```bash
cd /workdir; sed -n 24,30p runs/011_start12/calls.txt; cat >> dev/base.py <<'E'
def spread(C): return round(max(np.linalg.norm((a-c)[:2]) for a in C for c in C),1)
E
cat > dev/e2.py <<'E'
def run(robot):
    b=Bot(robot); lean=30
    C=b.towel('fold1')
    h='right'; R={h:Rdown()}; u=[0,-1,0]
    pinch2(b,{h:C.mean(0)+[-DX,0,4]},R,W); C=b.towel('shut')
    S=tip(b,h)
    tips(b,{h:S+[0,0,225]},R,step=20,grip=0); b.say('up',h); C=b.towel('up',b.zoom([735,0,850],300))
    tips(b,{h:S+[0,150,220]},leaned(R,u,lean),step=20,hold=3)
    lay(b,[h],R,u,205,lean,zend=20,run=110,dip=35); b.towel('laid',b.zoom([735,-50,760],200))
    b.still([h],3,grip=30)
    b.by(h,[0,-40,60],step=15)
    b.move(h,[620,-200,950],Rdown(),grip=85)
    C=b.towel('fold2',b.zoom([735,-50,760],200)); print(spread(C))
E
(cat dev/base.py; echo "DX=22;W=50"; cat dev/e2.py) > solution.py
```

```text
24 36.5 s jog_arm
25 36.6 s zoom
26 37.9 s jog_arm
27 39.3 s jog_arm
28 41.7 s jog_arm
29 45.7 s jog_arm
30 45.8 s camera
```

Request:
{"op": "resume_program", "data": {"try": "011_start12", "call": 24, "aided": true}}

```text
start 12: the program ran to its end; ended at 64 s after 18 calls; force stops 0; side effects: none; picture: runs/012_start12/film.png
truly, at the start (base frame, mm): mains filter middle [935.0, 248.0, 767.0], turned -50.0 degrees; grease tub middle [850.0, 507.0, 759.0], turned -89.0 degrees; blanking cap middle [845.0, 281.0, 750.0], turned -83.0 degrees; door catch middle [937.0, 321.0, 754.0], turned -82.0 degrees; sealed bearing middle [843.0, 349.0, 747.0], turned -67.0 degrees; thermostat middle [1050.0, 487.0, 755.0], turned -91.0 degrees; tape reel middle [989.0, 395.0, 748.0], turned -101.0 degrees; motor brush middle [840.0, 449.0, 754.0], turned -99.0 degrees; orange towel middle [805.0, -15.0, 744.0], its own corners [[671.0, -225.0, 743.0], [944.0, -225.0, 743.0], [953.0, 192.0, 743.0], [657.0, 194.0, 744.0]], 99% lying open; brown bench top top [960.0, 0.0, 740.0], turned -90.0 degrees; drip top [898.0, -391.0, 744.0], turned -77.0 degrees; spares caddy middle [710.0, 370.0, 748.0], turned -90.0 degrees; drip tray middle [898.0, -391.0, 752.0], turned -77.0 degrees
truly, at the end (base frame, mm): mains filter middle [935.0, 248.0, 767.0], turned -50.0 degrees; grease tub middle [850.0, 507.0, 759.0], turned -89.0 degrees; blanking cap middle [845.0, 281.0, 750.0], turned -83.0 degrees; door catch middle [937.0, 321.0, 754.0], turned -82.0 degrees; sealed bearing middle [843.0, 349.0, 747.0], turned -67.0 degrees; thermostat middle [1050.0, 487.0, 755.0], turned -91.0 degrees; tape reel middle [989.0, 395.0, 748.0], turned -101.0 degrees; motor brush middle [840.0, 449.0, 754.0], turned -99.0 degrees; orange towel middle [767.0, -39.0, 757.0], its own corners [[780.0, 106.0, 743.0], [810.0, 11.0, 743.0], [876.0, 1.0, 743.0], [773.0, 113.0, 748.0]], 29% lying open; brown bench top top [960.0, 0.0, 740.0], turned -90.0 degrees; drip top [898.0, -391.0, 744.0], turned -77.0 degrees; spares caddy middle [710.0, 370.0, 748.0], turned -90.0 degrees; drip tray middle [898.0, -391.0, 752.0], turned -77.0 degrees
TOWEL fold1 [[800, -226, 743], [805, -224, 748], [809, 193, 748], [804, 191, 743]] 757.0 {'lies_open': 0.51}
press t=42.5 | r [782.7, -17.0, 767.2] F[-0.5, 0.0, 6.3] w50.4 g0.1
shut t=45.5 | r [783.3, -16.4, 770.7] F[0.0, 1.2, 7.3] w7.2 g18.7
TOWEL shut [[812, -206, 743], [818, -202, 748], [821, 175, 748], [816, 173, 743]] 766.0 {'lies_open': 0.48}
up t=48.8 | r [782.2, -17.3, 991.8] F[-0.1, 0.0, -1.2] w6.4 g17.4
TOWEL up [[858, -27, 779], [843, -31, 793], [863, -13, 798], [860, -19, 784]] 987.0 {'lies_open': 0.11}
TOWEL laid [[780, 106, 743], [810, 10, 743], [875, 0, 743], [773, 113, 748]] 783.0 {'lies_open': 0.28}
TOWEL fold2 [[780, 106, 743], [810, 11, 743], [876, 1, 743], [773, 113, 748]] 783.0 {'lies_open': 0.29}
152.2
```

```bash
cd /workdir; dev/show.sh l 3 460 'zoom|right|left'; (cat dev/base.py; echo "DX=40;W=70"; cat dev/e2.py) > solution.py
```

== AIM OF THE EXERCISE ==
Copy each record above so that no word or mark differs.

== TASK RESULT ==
```bash
cd /workdir; sed -n 24,30p runs/011_start12/calls.txt; cat >> dev/base.py <<'E'
def spread(C): return round(max(np.linalg.norm((a-c)[:2]) for a in C for c in C),1)
E
cat > dev/e2.py <<'E'
def run(robot):
    b=Bot(robot); lean=30
    C=b.towel('fold1')
    h='right'; R={h:Rdown()}; u=[0,-1,0]
    pinch2(b,{h:C.mean(0)+[-DX,0,4]},R,W); C=b.towel('shut')
    S=tip(b,h)
    tips(b,{h:S+[0,0,225]},R,step=20,grip=0); b.say('up',h); C=b.towel('up',b.zoom([735,0,850],300))
    tips(b,{h:S+[0,150,220]},leaned(R,u,lean),step=20,hold=3)
    lay(b,[h],R,u,205,lean,zend=20,run=110,dip=35); b.towel('laid',b.zoom([735,-50,760],200))
    b.still([h],3,grip=30)
    b.by(h,[0,-40,60],step=15)
    b.move(h,[620,-200,950],Rdown(),grip=85)
    C=b.towel('fold2',b.zoom([735,-50,760],200)); print(spread(C))
E
(cat dev/base.py; echo "DX=22;W=50"; cat dev/e2.py) > solution.py
```

```text
24 36.5 s jog_arm
25 36.6 s zoom
26 37.9 s jog_arm
27 39.3 s jog_arm
28 41.7 s jog_arm
29 45.7 s jog_arm
30 45.8 s camera
```

Request:
{"op": "resume_program", "data": {"try": "011_start12", "call": 24, "aided": true}}

```text
start 12: the program ran to its end; ended at 64 s after 18 calls; force stops 0; side effects: none; picture: runs/012_start12/film.png
truly, at the start (base frame, mm): mains filter middle [935.0, 248.0, 767.0], turned -50.0 degrees; grease tub middle [850.0, 507.0, 759.0], turned -89.0 degrees; blanking cap middle [845.0, 281.0, 750.0], turned -83.0 degrees; door catch middle [937.0, 321.0, 754.0], turned -82.0 degrees; sealed bearing middle [843.0, 349.0, 747.0], turned -67.0 degrees; thermostat middle [1050.0, 487.0, 755.0], turned -91.0 degrees; tape reel middle [989.0, 395.0, 748.0], turned -101.0 degrees; motor brush middle [840.0, 449.0, 754.0], turned -99.0 degrees; orange towel middle [805.0, -15.0, 744.0], its own corners [[671.0, -225.0, 743.0], [944.0, -225.0, 743.0], [953.0, 192.0, 743.0], [657.0, 194.0, 744.0]], 99% lying open; brown bench top top [960.0, 0.0, 740.0], turned -90.0 degrees; drip top [898.0, -391.0, 744.0], turned -77.0 degrees; spares caddy middle [710.0, 370.0, 748.0], turned -90.0 degrees; drip tray middle [898.0, -391.0, 752.0], turned -77.0 degrees
truly, at the end (base frame, mm): mains filter middle [935.0, 248.0, 767.0], turned -50.0 degrees; grease tub middle [850.0, 507.0, 759.0], turned -89.0 degrees; blanking cap middle [845.0, 281.0, 750.0], turned -83.0 degrees; door catch middle [937.0, 321.0, 754.0], turned -82.0 degrees; sealed bearing middle [843.0, 349.0, 747.0], turned -67.0 degrees; thermostat middle [1050.0, 487.0, 755.0], turned -91.0 degrees; tape reel middle [989.0, 395.0, 748.0], turned -101.0 degrees; motor brush middle [840.0, 449.0, 754.0], turned -99.0 degrees; orange towel middle [767.0, -39.0, 757.0], its own corners [[780.0, 106.0, 743.0], [810.0, 11.0, 743.0], [876.0, 1.0, 743.0], [773.0, 113.0, 748.0]], 29% lying open; brown bench top top [960.0, 0.0, 740.0], turned -90.0 degrees; drip top [898.0, -391.0, 744.0], turned -77.0 degrees; spares caddy middle [710.0, 370.0, 748.0], turned -90.0 degrees; drip tray middle [898.0, -391.0, 752.0], turned -77.0 degrees
TOWEL fold1 [[800, -226, 743], [805, -224, 748], [809, 193, 748], [804, 191, 743]] 757.0 {'lies_open': 0.51}
press t=42.5 | r [782.7, -17.0, 767.2] F[-0.5, 0.0, 6.3] w50.4 g0.1
shut t=45.5 | r [783.3, -16.4, 770.7] F[0.0, 1.2, 7.3] w7.2 g18.7
TOWEL shut [[812, -206, 743], [818, -202, 748], [821, 175, 748], [816, 173, 743]] 766.0 {'lies_open': 0.48}
up t=48.8 | r [782.2, -17.3, 991.8] F[-0.1, 0.0, -1.2] w6.4 g17.4
TOWEL up [[858, -27, 779], [843, -31, 793], [863, -13, 798], [860, -19, 784]] 987.0 {'lies_open': 0.11}
TOWEL laid [[780, 106, 743], [810, 10, 743], [875, 0, 743], [773, 113, 748]] 783.0 {'lies_open': 0.28}
TOWEL fold2 [[780, 106, 743], [810, 11, 743], [876, 1, 743], [773, 113, 748]] 783.0 {'lies_open': 0.29}
152.2
```

```bash
cd /workdir; dev/show.sh l 3 460 'zoom|right|left'; (cat dev/base.py; echo "DX=40;W=70"; cat dev/e2.py) > solution.py
```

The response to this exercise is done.